Editor's Note: Since the German scientist Paul Ehrlich introduced the concept of the "magic bullet" in 1913, antibody-drug conjugates (ADCs) have revolutionized cancer treatment, leading to significant breakthroughs and providing highly effective therapeutic options for patients. To date, more than 300 ADCs have been investigated for various cancer indications, and several have achieved clinical approval. However, as research has advanced, challenges such as changes in antigen expression, ADC processing efficiency, and payload release have emerged, giving rise to resistance. Addressing these challenges has become a priority for the field.Recently, Dr. Yongsheng Li’s team from Chongqing University Cancer Hospital published a comprehensive review titled “Antibody-drug conjugates in cancer therapy: mechanisms and clinical studies” in the high-impact journal MedComm (IF: 10.7). This review offers a detailed overview of ADCs, covering their historical evolution, structure, mechanisms of action, advancements in components, target selection, completed and ongoing clinical trials, resistance mechanisms, and future prospects. Below is an analysis of the key insights from their study.
The Evolution of ADCs: A Historical Perspective
The concept of ADCs was first proposed in 1967, but it wasn’t until 2000 that gemtuzumab ozogamicin (GO) became the first ADC approved by the FDA, marking a pivotal moment in targeted cancer therapy. GO’s approval for treating acute myeloid leukemia (AML) signified the beginning of the ADC era in oncology.
ADCs are engineered by conjugating an antibody to a cytotoxic drug via a linker. This innovative structure enables ADCs to combine the potent cell-killing power of traditional chemotherapy with the precision targeting of antibodies. Once administered, the antibody component binds to specific antigens on the surface of tumor cells, facilitating internalization of the ADC into the cell. Within the endosome, the ADC can interact with Fc receptors, resulting in partial transport back to the cell surface and subsequent extracellular release through FcRn-mediated transcytosis. Alternatively, ADC-antigen complexes are directed to lysosomes, where enzymatic degradation or acidic conditions release the cytotoxic payload. This payload then disrupts DNA or inhibits tumor cell division, ultimately inducing cell death.
Advances in ADC Development and Applications
Advancements in ADC technology have led to the development of a growing number of drugs for various types of cancer. Currently, more than 300 ADC candidates are being evaluated in clinical trials, spanning different stages of development. In oncology, approved ADCs target specific proteins that are overexpressed on tumor cells, such as HER2, Trop2, Nectin4, and EGFR in solid tumors, as well as CD19, CD22, CD33, CD30, and CD79b in hematologic malignancies. The success of drugs like T-DM1 and recent approvals of T-Dxd, sacituzumab govitecan, and enfortumab vedotin have significantly expanded the use of ADCs in solid tumor treatment.
Beyond traditional tumor cell antigens, ADC research has extended to targets in the tumor microenvironment, including stromal and vascular system components. Recent evidence from preclinical and clinical studies highlights the potential of targeting neovascularization, extracellular matrix components, and tumor stroma for ADC development, signaling a shift in how these drugs may be utilized in the future.
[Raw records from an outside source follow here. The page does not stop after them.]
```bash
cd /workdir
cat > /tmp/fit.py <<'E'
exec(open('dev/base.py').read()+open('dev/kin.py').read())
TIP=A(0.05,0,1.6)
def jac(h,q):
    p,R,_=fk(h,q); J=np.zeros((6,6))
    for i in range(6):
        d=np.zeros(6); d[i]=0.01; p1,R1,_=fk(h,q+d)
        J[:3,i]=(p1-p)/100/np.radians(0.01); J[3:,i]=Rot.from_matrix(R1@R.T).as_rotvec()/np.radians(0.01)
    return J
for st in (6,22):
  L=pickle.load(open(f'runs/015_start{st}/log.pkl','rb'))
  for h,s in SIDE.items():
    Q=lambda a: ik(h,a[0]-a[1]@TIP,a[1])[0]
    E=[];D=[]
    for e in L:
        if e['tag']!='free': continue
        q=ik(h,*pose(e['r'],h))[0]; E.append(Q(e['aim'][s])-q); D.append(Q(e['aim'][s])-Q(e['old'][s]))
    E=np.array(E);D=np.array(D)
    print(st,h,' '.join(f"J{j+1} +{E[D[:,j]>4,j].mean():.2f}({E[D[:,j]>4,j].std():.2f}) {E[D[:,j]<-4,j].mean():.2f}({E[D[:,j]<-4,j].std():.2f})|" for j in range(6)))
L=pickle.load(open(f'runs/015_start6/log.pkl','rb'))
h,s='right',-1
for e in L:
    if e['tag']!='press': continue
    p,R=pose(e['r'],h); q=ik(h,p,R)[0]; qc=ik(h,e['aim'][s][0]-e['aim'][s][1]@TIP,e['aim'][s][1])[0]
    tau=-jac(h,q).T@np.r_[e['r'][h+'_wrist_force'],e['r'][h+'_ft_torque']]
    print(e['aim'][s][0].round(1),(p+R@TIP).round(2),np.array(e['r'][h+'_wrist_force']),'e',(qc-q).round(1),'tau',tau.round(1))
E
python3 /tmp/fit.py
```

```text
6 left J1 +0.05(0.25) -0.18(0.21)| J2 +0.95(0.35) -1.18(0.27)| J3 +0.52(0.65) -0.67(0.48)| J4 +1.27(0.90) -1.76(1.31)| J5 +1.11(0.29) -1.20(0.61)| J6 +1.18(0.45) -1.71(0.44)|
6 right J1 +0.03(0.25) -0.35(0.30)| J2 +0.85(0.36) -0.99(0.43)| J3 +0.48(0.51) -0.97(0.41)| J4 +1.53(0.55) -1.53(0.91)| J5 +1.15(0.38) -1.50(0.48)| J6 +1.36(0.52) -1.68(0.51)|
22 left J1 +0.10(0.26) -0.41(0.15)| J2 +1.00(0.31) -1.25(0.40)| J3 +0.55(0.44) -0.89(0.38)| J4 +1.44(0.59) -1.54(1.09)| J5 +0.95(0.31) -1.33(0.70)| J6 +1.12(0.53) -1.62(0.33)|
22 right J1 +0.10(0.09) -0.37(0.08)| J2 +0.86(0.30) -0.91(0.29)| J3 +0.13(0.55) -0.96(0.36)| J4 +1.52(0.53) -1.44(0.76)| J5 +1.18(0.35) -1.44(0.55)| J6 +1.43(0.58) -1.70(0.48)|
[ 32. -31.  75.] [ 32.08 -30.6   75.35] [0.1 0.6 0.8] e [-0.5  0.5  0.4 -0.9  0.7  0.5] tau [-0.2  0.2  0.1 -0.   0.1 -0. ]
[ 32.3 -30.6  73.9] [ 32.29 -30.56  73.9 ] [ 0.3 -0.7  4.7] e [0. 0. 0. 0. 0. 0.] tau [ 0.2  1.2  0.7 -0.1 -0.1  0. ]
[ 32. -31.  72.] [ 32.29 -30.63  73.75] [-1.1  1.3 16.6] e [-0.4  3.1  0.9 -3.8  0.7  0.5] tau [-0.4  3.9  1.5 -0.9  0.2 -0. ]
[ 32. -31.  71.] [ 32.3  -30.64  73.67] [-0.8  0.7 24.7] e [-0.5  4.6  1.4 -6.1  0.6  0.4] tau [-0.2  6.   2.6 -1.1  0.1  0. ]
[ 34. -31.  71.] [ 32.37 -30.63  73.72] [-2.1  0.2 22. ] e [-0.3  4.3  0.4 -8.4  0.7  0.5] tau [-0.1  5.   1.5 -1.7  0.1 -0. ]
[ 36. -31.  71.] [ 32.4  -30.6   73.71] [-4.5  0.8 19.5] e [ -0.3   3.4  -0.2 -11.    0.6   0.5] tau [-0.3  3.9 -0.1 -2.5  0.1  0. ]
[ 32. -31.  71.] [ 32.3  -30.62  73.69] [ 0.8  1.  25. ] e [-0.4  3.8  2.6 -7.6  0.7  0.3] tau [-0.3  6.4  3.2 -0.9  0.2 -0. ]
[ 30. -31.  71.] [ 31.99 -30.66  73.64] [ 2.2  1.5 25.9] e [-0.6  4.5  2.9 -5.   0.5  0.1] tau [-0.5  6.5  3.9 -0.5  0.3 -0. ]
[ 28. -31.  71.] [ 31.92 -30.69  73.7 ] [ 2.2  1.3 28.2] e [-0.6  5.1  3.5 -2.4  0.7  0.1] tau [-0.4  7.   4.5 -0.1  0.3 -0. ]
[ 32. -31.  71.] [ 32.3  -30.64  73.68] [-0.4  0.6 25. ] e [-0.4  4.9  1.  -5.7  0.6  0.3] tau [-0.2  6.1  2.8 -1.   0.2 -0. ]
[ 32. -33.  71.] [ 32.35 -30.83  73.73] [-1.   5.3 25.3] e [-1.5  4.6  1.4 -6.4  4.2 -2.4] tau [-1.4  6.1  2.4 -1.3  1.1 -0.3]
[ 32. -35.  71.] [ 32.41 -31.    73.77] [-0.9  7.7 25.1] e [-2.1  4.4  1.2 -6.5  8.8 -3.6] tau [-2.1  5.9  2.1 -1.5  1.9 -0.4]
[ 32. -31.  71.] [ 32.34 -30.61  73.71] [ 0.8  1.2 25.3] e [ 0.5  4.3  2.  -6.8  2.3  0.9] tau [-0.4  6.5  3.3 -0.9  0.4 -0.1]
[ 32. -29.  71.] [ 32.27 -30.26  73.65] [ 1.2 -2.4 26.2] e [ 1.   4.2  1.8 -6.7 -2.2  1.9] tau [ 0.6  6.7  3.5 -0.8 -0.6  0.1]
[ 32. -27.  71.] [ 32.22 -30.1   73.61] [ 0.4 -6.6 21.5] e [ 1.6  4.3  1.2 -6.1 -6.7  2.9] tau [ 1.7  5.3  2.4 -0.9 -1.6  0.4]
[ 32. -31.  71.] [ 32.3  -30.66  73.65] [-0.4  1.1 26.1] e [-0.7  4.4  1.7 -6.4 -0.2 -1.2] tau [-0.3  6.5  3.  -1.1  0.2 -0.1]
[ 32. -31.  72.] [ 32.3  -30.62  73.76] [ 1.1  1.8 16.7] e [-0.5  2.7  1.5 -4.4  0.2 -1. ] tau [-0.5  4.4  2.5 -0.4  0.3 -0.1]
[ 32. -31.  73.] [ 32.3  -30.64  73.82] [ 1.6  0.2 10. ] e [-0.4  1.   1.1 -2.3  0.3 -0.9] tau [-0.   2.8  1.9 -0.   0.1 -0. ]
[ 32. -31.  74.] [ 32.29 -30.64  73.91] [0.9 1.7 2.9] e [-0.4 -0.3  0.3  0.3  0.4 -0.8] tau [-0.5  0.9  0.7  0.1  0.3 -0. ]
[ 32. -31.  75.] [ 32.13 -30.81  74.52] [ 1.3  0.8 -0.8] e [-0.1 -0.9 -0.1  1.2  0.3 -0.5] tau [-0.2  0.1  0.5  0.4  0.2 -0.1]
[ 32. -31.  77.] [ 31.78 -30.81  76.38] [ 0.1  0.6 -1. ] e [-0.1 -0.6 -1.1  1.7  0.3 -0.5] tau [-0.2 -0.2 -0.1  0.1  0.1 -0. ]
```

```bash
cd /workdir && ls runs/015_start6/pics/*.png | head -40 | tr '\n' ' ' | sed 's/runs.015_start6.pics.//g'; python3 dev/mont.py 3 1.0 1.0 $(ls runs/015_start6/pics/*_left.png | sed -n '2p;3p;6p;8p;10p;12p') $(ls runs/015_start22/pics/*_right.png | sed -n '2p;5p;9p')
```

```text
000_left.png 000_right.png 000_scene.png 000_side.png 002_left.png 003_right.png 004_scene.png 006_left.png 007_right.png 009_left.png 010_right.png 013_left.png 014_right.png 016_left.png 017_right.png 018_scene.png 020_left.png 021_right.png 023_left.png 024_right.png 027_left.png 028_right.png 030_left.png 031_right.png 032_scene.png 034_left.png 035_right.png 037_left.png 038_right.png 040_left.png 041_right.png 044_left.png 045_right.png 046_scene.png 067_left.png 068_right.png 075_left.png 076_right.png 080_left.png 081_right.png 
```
Challenges and Mechanisms of Resistance
Despite significant progress, ADCs face challenges, particularly with resistance. Clinical data shows a wide range of progression-free survival (PFS) outcomes, from as short as 2.0 months to as long as 28.8 months. Resistance can arise from abnormalities in any component of the ADC structure or as a result of therapeutic pressure during treatment. Resistance mechanisms include the downregulation, deletion, or mutation of target antigen genes, which can make the tumor cells less responsive to ADCs. Impaired internalization pathways and reduced lysosomal proteolytic function can also diminish the effectiveness of the ADC once inside the cell. Additional factors, such as cell cycle arrest, overexpression of drug efflux transport proteins, dysregulation of apoptotic pathways, and the activation of alternative signaling pathways, further complicate the issue.
The Promise of ADCs and Future Directions
ADCs offer several advantages, including high specificity, strong efficacy, a long half-life, fewer adverse effects, and favorable prognoses for patients. These attributes have established ADCs as a critical focus in global drug development. Optimizing ADC design requires a deeper understanding of the interplay between structure, clinical activity, and mechanisms of action. Identifying novel antigens and cytotoxic payloads will be essential for improving therapeutic efficacy. Furthermore, advancing ADCs with innovative biomarkers, linkers, payloads, and mechanisms of action holds promise for expanding cancer treatment options.
The development of ADCs has also led to the emergence of combination therapies, which show potential in enhancing treatment efficacy. As the field moves forward, researchers will focus on refining ADC design, overcoming resistance, and exploring new therapeutic combinations to improve outcomes for patients with cancer.